The Rose Review recommendations

In March 2006 a report was published called The Independent Review of the Teaching of Early Reading, more commonly known as The Rose Review.

This report had very clear recommendations about the teaching of early reading. This was very welcome as prior to this there was a lot of confusion about what schools should be doing.

In a nutshell, schools should:

Teach phonics as the main first method for children to learn to read words.

For most children this should begin at age 5.

Before the age of 5 children should be involved in pre-reading activities to prepare them for phonics work.

Phonics should be taught in a systematic way.

Phonics work should be set within a rich language curriculum that develops speaking and listening, reading and writing skills.

Phonics teaching should be multisensory. This means children will learn using all their senses e.g. by singing, dancing, acting, using magnetic letters, making shapes in the air, looking at pictures, playing games, using computers, making sounds, making choices and as many other ways as possible. This is vital because all children learn differently.

In addition schools need to make sure that:

All teachers have adequate training.

There are assessment systems in place to keep track of how all children are doing in phonics.
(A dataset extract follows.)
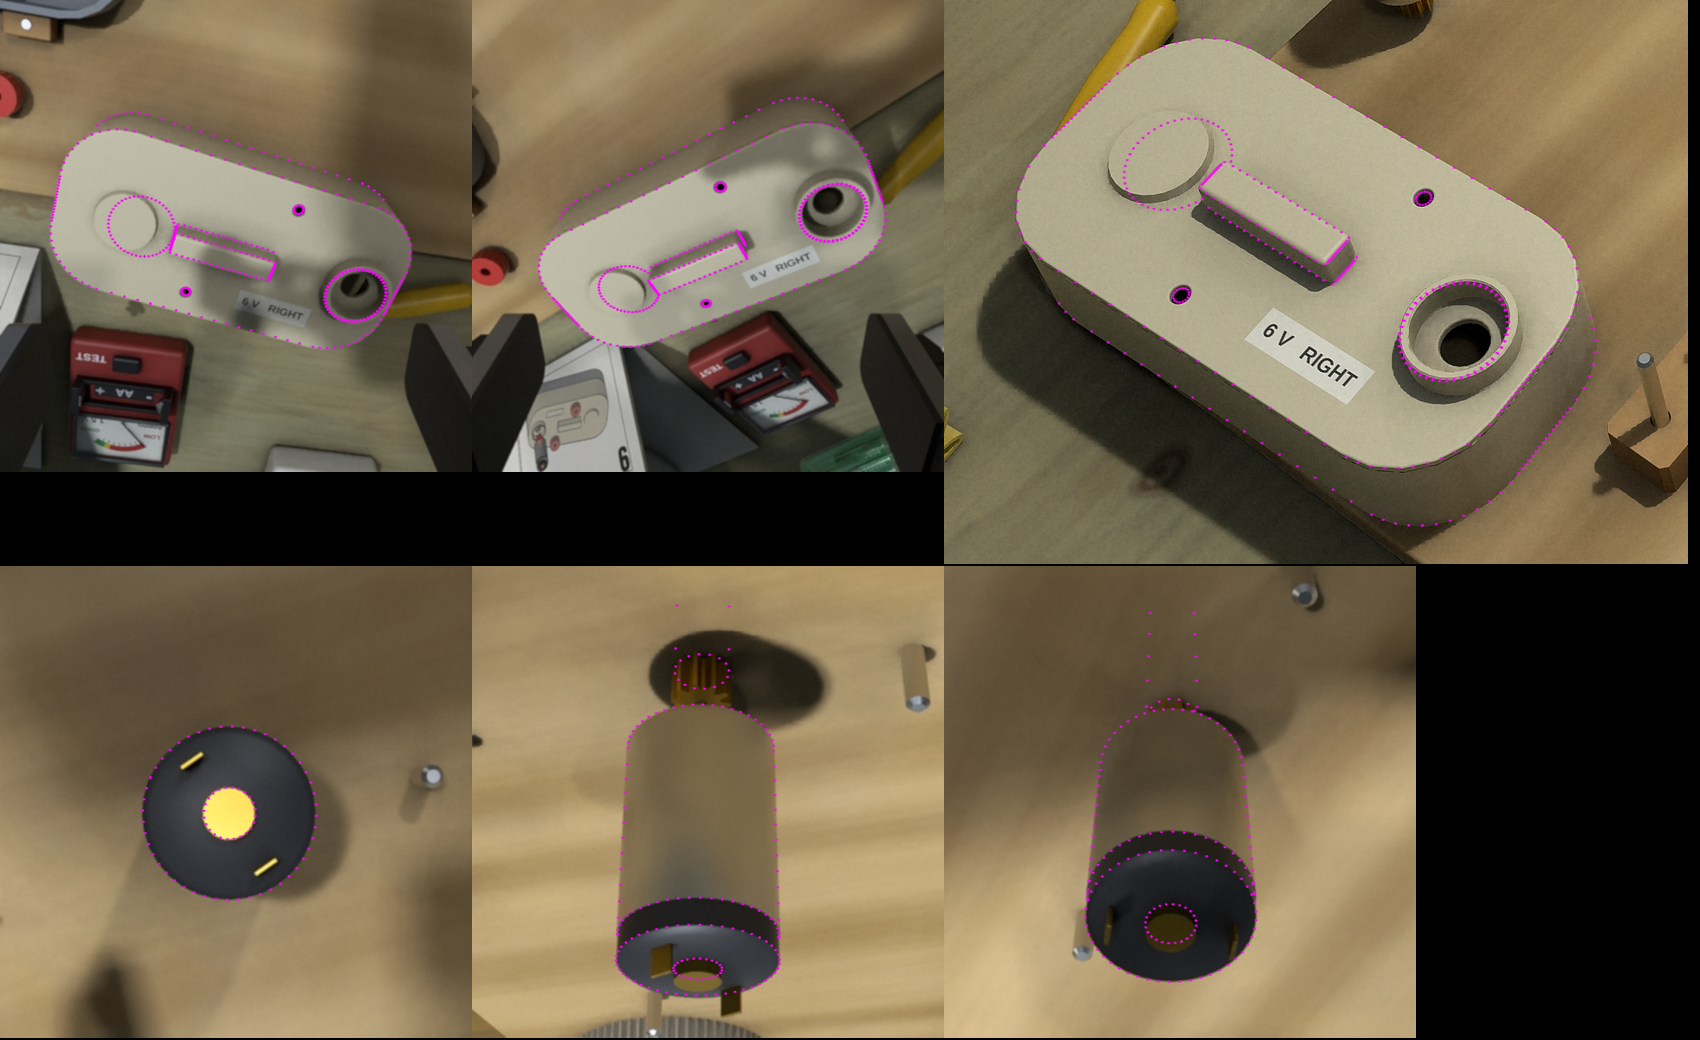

All phonics teaching is high quality to prevent children falling behind wherever possible.

Where children do fall behind, they are given interventions, specific support with their phonics to help them catch up.

What this will actually look like

Bear in mind that the Rose Review was only published in 2006. Schools should all be in the process of implementing the recommendations but at the moment all schools will be at different stages of this journey.

All schools following the recommendations will be following a systematic phonics programme. The programme published by the government and available free to all schools is called Letters and Sounds. Other schools may have chosen to buy a commercial programme. There are a number of these available but the school should have taken care to make sure that any programme they use meets the recommendations in the Rose Report. Other schools may have created their own programme or have taken elements from more than one programme and merged them together.

In schools following the Letters and Sounds programme this is what you would see. Schools following other programmes may vary slightly.

Children in Reception, Y1 and Y2 should have a 15-20 minute phonics session every day. This session should be fast, fun and multisensory (see above). Each session will follow a clear sequence as follows:

Introduction - The teacher will explain to the children what they will be learning today

Revisit and review - The children will briefly practise something that they have previously learned - generally as a game

Teach - The children will learn something new - often a new GPC or a new skill - this will be taught in a multisensory way

Practise - The children play games to practise the new thing they have just learned.

Apply - The children will have a quick go at reading or writing using the new thing that they have learned.

Each of these sections lasts a few minutes at most.

Outside of the phonics session children should be given lots of opportunities to apply the new skills that they have learned in all the lessons that they do. The more opportunities they given the sooner they will become confident with these skills.

Is this the only way that children are taught to read?

Absolutely not! Phonics is the first step in helping children to crack the code of reading and writing. However children also need to learn to understand what they read. Reading skills are also developed through regularly Reading Aloud to children, Guided Reading sessions and literacy lessons including Shared Reading sessions.